Per Enel, che ha anticipato al 2040 il traguardo del Net Zero, questa tecnologia rappresenta una risorsa strategica: combina innovazione, sostenibilità e benefici concreti per i territori. Il principio è semplice ma potentissimo: sfruttare la forza dell’acqua per mettere in rotazione turbine idrauliche collegate ad alternatori che producono elettricità. Dietro questo meccanismo lineare c’è però un lavoro ingegneristico complesso, fatto di dighe, gallerie, condotte forzate, sistemi di monitoraggio, regolazione dei flussi e integrazione con lo storage la rete elettrica.
Gli impianti idroelettrici gestiti da Enel non solo generano energia, ma svolgono una funzione preziosa nel controllo delle risorse idriche: aiutano a gestire periodi di siccità, a contenere gli effetti di precipitazioni eccezionali e a mantenere stabile il sistema elettrico nei picchi di domanda. Esistono tre principali tipologie di impianto: fluenti, che sfruttano la portata naturale dei corsi d’acqua; a bacino, dove le dighe trattengono l’acqua e permettono di modulare la produzione; e con pompaggio, un vero gioiello tecnologico.
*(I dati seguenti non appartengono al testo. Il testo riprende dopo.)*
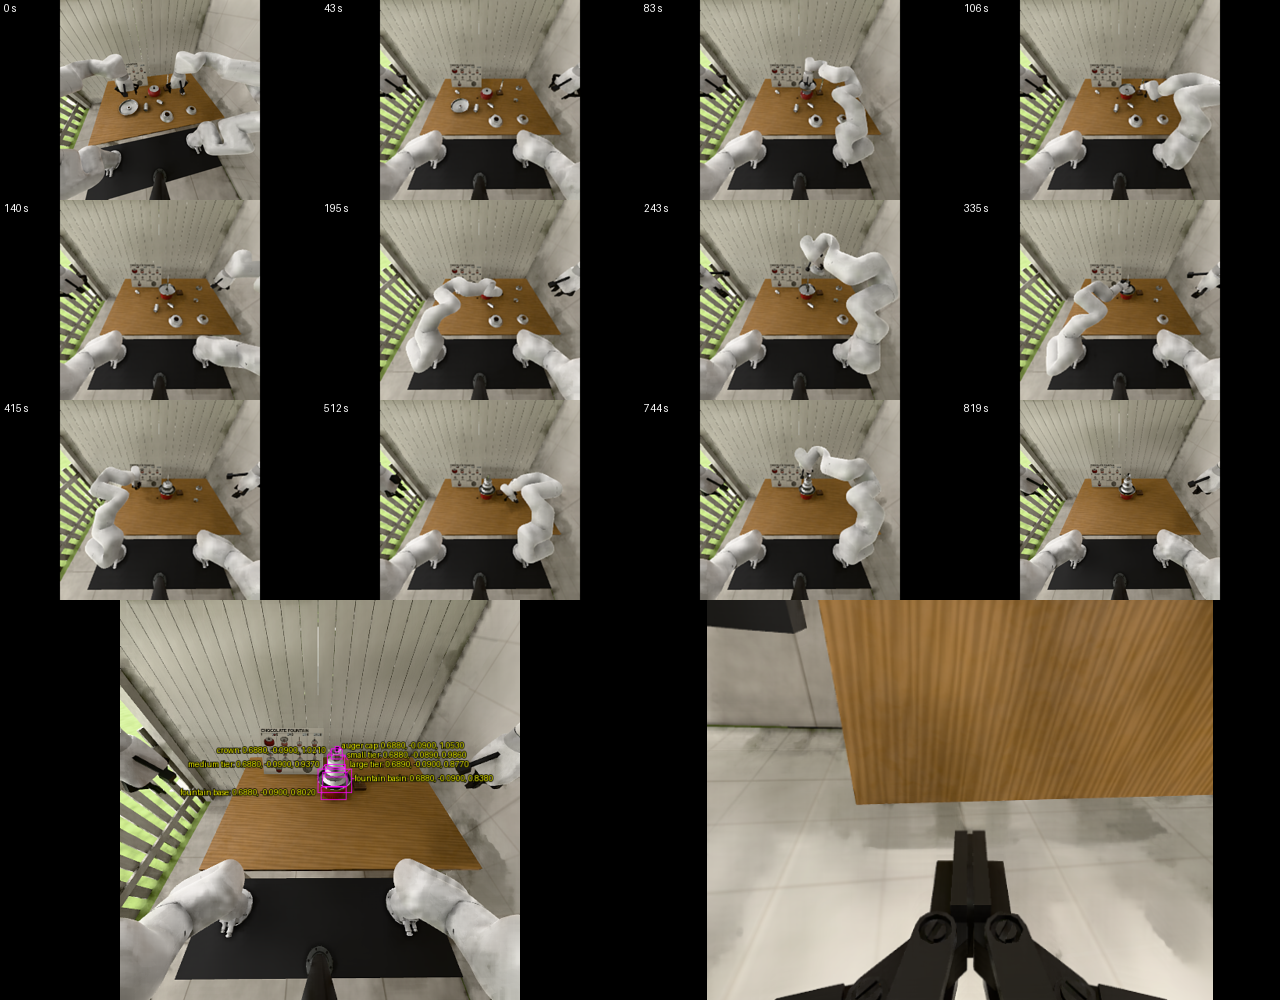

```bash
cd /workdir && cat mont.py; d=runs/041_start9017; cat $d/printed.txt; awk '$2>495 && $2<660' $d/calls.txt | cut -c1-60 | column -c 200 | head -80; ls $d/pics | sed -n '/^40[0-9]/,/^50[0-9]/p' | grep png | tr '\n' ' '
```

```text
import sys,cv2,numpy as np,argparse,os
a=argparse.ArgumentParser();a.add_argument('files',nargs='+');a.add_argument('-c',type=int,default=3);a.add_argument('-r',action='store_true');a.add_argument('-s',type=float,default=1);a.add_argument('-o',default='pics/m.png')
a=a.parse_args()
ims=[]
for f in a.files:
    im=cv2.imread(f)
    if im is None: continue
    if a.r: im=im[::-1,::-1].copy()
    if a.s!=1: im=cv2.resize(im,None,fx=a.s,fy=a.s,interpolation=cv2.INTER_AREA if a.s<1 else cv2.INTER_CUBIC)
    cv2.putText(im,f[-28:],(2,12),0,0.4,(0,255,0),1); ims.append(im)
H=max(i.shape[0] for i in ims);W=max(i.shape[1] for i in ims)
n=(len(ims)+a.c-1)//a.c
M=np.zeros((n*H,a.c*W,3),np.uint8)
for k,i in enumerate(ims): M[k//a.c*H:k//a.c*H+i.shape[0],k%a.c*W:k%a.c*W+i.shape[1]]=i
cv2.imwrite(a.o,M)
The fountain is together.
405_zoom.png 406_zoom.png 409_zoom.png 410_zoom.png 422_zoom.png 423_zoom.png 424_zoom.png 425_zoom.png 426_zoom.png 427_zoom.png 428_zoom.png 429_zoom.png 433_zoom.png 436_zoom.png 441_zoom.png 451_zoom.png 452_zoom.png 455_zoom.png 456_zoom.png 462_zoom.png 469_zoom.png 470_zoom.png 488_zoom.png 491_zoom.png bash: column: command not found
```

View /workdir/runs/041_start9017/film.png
Qui i bacini sono due, uno a monte e uno a valle: l’acqua può essere riportata verso l’alto tramite le stesse turbine, trasformando il sistema in un grande “accumulatore naturale” di energia. Una riserva preziosa, che consente di compensare l’intermittenza delle altre fonti rinnovabili e di stabilizzare la rete elettrica quando il fabbisogno cresce improvvisamente.
Questo ruolo di bilanciamento è una delle ragioni per cui l’idroelettrico è considerato una tecnologia decisiva nella nuova architettura energetica. Nell’impianto di Dossi a Valbondione in provincia di Bergamo, , un sistema BESS (Battery Energy Storage System), Enel ha avviato il progetto di innovazione “BESS4HYDRO”, che entrerà in pieno esercizio nella primavera del 2026 e che prevede, per la prima volta in Europa, l’esercizio integrato di una batteria a litio in un impianto idroelettrico. Grazie alla maggiore flessibilità, l’impianto potrà svolgere anche servizi di rete che di norma vengono forniti da impianti a gas: diminuirà così il ricorso alle fonti fossili e aumenterà quindi la sostenibilità ambientale dell’intera operazione.
Accanto all’aspetto tecnico, c’è un altro valore: l’impatto positivo sui territori. Le grandi opere idroelettriche gestite da Enel hanno creato bacini artificiali che, oltre alla funzione energetica, hanno generato nuove opportunità per molte comunità. Turismo naturalistico, attività escursionistiche, pesca sportiva: gli invasi costruiti per la produzione elettrica si sono trasformati nel tempo in luoghi di valorizzazione paesaggistica ed economica, integrando il binomio energia-ambiente.
L’innovazione gioca un ruolo sempre più centrale. L’esperienza dell’impianto di Venaus, dove Enel ha integrato sulla vasca di scarico della centrale idroelettrica un sistema fotovoltaico galleggiante, dimostra come la combinazione tra diverse tecnologie possa aumentare la produzione rinnovabile senza consumare nuovo suolo. Allo stesso tempo, Enel investe in soluzioni che rendano gli impianti più sostenibili, efficienti e resilienti, puntando su manutenzione avanzata e modernizzazione delle strutture.
In un’epoca in cui la sicurezza energetica, la resilienza delle infrastrutture e la decarbonizzazione sono priorità globali, l’idroelettrico gestito da Enel dimostra di essere una tecnologia solida che guarda al futuro. Grazie alla sua capacità di produrre energia pulita, regolare i flussi idrici e stabilizzare la rete, continuerà ad accompagnare il percorso di transizione energetica, contribuendo in modo concreto agli obiettivi climatici dell’Italia e dell’Europa.